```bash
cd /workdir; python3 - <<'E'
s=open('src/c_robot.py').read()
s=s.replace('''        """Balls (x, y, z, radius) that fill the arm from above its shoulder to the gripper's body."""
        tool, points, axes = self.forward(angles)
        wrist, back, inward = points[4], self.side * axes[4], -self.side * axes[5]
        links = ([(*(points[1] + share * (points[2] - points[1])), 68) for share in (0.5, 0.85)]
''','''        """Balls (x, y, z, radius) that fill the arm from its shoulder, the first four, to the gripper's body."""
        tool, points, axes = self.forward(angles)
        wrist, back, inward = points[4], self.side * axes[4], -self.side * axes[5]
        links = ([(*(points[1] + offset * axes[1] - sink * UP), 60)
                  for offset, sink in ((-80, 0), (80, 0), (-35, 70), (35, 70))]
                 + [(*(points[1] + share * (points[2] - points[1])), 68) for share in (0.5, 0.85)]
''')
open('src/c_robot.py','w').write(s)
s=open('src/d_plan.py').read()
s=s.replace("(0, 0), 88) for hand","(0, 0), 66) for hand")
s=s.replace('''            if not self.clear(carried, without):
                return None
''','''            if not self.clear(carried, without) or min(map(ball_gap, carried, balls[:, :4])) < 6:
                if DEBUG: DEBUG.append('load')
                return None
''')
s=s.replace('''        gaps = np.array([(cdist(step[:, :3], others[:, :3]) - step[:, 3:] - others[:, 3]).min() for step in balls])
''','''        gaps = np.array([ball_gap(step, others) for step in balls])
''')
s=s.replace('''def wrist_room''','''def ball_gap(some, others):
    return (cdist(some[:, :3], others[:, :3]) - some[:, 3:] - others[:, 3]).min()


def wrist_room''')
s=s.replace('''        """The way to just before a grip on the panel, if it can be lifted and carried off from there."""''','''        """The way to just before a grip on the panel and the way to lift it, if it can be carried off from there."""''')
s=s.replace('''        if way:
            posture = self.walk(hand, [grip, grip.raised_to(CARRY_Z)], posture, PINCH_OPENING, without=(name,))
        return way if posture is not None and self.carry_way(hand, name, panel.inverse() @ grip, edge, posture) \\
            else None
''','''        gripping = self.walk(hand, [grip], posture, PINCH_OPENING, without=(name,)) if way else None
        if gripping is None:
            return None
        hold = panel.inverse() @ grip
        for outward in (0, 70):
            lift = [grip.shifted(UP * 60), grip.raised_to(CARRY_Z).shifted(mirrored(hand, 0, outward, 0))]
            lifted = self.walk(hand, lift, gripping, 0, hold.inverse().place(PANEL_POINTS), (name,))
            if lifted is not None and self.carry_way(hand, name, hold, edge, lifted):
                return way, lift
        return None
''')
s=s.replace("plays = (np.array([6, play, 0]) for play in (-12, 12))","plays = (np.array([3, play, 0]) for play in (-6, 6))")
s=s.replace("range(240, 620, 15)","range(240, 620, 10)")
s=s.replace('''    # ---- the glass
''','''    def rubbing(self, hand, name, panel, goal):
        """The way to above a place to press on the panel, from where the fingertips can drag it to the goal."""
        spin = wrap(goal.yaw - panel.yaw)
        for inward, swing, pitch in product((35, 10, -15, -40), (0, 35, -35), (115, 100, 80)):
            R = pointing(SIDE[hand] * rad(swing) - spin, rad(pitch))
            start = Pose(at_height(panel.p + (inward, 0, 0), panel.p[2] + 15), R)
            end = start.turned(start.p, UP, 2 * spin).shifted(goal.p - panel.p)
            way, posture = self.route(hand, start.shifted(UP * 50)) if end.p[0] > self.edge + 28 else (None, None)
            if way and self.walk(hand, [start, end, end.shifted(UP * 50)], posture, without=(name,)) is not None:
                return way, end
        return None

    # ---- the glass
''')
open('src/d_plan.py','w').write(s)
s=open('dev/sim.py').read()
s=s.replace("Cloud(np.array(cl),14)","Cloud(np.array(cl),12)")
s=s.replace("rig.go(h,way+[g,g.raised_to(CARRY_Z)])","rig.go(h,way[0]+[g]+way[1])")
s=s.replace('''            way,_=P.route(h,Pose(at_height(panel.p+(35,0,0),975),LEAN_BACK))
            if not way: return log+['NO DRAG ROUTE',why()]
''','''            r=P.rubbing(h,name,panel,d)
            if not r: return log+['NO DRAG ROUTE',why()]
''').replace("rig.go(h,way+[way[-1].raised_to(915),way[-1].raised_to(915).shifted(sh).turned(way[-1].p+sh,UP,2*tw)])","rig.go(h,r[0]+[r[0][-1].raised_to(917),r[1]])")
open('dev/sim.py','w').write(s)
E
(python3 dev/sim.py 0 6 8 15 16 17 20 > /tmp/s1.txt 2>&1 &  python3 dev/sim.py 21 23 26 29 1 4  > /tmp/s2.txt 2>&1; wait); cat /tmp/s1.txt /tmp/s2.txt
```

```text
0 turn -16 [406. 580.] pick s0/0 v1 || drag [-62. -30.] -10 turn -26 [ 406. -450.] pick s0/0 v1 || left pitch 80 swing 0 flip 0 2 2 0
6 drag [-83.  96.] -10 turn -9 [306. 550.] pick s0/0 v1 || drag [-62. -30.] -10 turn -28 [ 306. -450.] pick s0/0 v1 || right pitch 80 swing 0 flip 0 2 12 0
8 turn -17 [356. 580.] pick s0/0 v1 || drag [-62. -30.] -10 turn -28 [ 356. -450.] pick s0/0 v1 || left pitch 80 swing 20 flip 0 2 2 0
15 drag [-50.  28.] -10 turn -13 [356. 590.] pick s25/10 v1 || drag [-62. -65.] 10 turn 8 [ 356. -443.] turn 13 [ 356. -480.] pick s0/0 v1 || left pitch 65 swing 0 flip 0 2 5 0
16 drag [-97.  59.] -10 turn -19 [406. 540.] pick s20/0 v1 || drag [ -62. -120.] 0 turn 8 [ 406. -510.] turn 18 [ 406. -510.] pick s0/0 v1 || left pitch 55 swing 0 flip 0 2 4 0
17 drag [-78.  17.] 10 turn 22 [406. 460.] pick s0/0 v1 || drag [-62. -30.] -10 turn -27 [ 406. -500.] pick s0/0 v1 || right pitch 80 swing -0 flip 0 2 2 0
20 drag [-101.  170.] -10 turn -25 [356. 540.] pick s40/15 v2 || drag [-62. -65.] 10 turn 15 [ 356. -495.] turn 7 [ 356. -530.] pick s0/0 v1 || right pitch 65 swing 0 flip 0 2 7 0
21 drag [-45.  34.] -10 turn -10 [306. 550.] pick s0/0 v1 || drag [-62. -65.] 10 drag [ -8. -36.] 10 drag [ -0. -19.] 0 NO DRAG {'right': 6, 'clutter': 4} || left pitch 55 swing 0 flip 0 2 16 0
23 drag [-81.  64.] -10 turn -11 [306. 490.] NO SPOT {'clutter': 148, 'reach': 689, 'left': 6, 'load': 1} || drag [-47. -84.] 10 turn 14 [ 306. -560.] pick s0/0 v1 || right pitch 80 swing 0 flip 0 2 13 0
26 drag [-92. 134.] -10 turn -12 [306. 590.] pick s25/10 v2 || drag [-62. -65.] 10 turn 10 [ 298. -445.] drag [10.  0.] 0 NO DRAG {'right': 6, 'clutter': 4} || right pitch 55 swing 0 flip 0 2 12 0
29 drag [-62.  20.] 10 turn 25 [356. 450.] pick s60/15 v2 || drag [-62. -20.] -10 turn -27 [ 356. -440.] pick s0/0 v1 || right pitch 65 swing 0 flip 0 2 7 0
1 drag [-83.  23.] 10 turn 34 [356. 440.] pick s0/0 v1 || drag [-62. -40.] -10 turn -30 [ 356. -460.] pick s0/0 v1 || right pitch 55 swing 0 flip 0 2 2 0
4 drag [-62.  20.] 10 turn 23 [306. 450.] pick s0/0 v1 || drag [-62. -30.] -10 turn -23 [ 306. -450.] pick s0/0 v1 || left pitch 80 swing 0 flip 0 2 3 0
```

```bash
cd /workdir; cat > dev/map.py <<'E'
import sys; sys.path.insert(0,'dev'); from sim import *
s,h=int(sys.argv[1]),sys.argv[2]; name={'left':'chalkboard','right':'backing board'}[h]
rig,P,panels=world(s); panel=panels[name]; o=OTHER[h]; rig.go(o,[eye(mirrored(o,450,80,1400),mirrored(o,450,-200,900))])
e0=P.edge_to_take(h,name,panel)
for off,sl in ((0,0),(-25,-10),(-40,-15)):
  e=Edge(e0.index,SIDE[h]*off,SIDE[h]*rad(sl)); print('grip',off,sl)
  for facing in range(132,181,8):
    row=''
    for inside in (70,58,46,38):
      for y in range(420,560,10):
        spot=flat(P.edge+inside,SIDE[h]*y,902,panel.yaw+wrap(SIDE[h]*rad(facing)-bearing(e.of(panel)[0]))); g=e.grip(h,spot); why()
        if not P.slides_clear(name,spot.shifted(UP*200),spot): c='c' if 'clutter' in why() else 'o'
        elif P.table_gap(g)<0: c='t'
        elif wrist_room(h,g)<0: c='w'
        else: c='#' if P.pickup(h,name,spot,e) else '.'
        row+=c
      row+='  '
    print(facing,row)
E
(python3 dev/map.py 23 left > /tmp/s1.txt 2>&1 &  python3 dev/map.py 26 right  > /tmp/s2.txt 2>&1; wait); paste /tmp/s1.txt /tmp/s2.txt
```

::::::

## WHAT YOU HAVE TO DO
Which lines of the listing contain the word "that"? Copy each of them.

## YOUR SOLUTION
s=s.replace('''        """Balls (x, y, z, radius) that fill the arm from above its shoulder to the gripper's body."""
''','''        """Balls (x, y, z, radius) that fill the arm from its shoulder, the first four, to the gripper's body."""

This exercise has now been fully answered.